Dual role of α6β4 integrin in epidermal tumor growth:: Tumor-suppressive versus tumor-promoting function

An increased expression of the integrin alpha 6 beta 4 is correlated with a poor prognosis in patients with squamous cell carcinomas. However, little is known about the role of alpha 6 beta 4 in the early stages of tumor development. We have isolated cells from mouse skin (mouse tumor-initiating cells [mTICs]) that are deficient in both p53 and Smad4 and carry conditional alleles of the beta 4 gene (Itgb4). The mTICs display many features of multipotent epidermal stem cells and produce well-differentiated tumors after subcutaneous injection into nude mice.
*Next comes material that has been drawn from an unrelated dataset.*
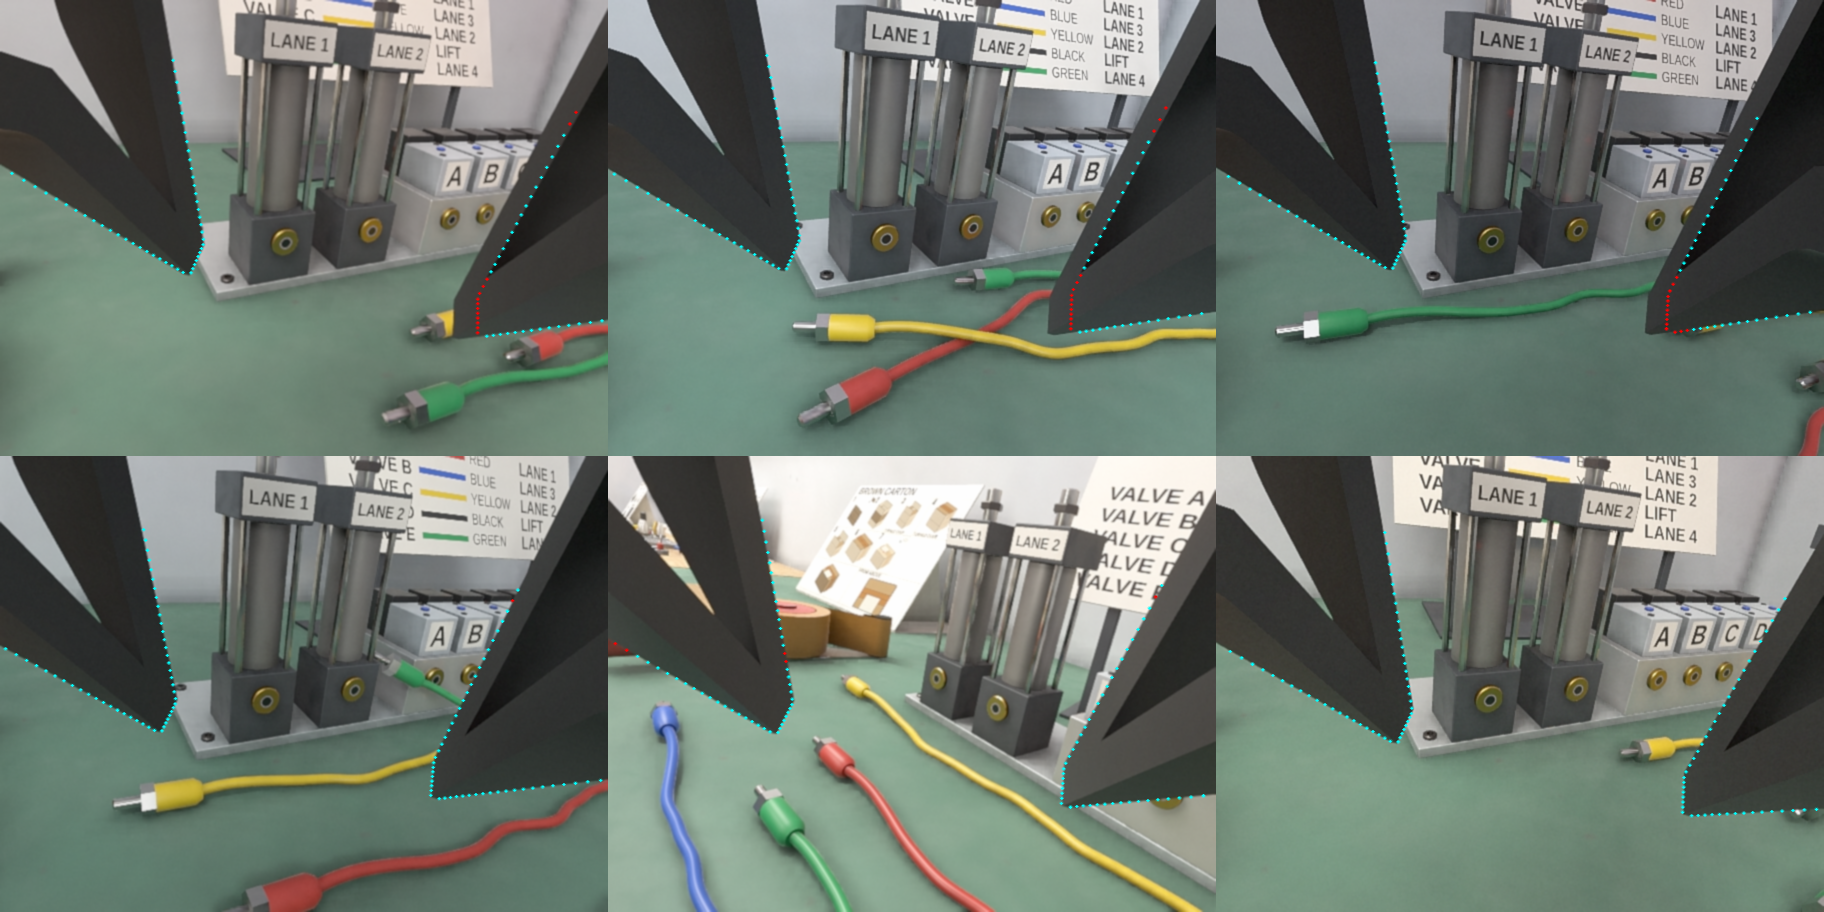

Deletion of Itgb4 led to enhanced tumor growth, indicating that alpha 6 beta 4 mediates a tumor-suppressive effect. Reconstitution experiments with beta 4-chimeras showed that this effect is not dependent on ligation of alpha 6 beta 4 to laminin-5, but on the recruitment by this integrin of the cytoskeletal linker protein plectin to the plasma membrane. Depletion of plectin, like that of beta 4, led to increased tumor growth. In contrast, when mTICs had been further transformed with oncogenic Ras, alpha 6 beta 4 stimulated tumor growth, as previously observed in human squamous neoplasms. Expression of different effector-loop mutants of Ras(v12) suggests that this effect depends on a strong activation of the Erk pathway. Together, these data show that depending on the mutations involved, alpha 6 beta 4 can either mediate an adhesion-independent tumor-suppressive effect or act as a tumor promotor.